School is Chance’s social outlet. He likes arriving early, so he can have “cafeteria time.” His favorite topic — music. He wants to record, like Chris Brown or Tupac.
“I hang out with everybody,” Chance says. “‘Cause you know, I’m like, I’m the popular kid, so anybody who wants to sit with me, I’ll be with them. Yeah.”
On the academic side, Chance has his struggles. He hasn’t passed the end-of-year exams for English 1 or 2. And that makes him mad.
“If I don’t pass that, then there’s no way I can go to college,” he says. “There’s no way I can even pass high school.”
If Chance doesn’t clear those hurdles, he’ll have to prep and retake the tests.

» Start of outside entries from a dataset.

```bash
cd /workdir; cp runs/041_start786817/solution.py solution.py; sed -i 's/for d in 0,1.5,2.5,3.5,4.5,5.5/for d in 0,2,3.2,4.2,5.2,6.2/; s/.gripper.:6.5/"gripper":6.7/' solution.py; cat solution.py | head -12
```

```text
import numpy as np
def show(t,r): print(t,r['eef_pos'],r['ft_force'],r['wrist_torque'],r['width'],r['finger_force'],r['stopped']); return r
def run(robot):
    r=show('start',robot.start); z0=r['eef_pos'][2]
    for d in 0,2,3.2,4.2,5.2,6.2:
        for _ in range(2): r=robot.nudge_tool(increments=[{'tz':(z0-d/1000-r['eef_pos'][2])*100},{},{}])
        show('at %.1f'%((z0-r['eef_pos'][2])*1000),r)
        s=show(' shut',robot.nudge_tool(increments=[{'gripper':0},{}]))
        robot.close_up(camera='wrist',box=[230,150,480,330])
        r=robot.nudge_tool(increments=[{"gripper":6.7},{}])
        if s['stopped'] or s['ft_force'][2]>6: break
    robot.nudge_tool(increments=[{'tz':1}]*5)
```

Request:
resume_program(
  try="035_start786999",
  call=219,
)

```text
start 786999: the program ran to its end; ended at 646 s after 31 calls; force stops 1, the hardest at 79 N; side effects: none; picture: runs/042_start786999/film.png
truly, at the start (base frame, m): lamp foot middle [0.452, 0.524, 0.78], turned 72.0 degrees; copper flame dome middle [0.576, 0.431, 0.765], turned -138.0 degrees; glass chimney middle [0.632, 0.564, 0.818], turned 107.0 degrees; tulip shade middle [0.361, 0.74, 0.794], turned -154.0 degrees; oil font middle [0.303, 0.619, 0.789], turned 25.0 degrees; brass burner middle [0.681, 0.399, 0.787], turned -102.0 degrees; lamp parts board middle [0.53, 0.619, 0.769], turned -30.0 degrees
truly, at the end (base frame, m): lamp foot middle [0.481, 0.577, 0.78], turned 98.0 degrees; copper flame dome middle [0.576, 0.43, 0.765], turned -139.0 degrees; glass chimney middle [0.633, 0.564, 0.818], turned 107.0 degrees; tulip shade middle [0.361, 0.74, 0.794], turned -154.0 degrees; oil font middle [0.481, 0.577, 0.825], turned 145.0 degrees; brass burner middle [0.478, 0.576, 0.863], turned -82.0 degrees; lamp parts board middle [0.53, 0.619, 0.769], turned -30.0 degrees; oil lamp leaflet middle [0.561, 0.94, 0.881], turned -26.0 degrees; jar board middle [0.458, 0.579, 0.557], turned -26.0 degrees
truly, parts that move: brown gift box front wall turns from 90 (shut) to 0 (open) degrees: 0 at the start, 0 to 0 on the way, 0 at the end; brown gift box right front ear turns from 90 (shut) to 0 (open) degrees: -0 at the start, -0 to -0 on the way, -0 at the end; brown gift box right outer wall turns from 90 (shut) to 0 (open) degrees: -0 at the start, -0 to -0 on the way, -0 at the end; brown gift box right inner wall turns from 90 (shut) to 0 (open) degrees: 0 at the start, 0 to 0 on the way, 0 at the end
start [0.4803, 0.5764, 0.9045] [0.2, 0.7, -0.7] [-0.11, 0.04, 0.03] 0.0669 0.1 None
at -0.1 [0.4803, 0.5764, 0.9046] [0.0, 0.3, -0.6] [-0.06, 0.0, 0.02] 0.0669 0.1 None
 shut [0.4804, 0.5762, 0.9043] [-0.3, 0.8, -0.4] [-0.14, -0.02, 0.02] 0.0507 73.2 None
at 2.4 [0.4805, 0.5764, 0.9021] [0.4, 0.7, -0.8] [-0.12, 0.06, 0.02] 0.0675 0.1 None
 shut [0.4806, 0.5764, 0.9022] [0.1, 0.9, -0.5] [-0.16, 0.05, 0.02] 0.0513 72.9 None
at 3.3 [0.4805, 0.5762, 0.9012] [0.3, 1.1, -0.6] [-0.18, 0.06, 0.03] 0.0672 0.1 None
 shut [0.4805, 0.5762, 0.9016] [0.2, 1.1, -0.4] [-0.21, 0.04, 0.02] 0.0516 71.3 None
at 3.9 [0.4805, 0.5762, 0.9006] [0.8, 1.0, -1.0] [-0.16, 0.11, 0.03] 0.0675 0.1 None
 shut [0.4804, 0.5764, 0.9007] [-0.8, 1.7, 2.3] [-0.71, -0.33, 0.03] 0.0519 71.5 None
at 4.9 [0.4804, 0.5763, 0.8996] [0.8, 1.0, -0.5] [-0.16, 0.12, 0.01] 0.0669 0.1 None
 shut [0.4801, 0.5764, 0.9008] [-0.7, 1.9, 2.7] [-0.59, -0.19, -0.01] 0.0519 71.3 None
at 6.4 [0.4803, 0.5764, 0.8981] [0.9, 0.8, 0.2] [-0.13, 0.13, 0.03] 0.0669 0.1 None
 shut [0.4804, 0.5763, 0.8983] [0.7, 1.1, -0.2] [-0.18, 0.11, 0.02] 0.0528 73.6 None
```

He has the help of an aide — Reuben Vaughn, who was assigned to Chance at the beginning of the school year.
The former college football coach sits beside Chance, helping him take notes and making sure he understands the assignments.
“He wants to succeed. I can see that,” Vaughn said. “He may want to act like some students do, like ‘I don’t really care about this.’ He cares. You can see it in his reaction. You can see it sometimes in his disappointment if he doesn’t get something right away.”
Vaughn said Chance struggles most with math. Fortunately, that’s Vaughn’s strength, so he’s able to help him.
He said working with Chance has had an impact on him, too.
“It allows me to be a little bit more patient with him than probably what some people may or may not be,” Vaughn says. “Some people probably wouldn’t want to work with him (for whatever reason) because they don’t want to have to deal with that.”
“I get a great respect for my mom. … I didn’t understand. I didn’t understand for years growing up. … The stuff she had to go through.”
DUCHENNE IS A FAMILY AFFAIR
Chance lives with his mom, dad and four siblings in a modest home in South Forth Worth. The house next door is boarded up.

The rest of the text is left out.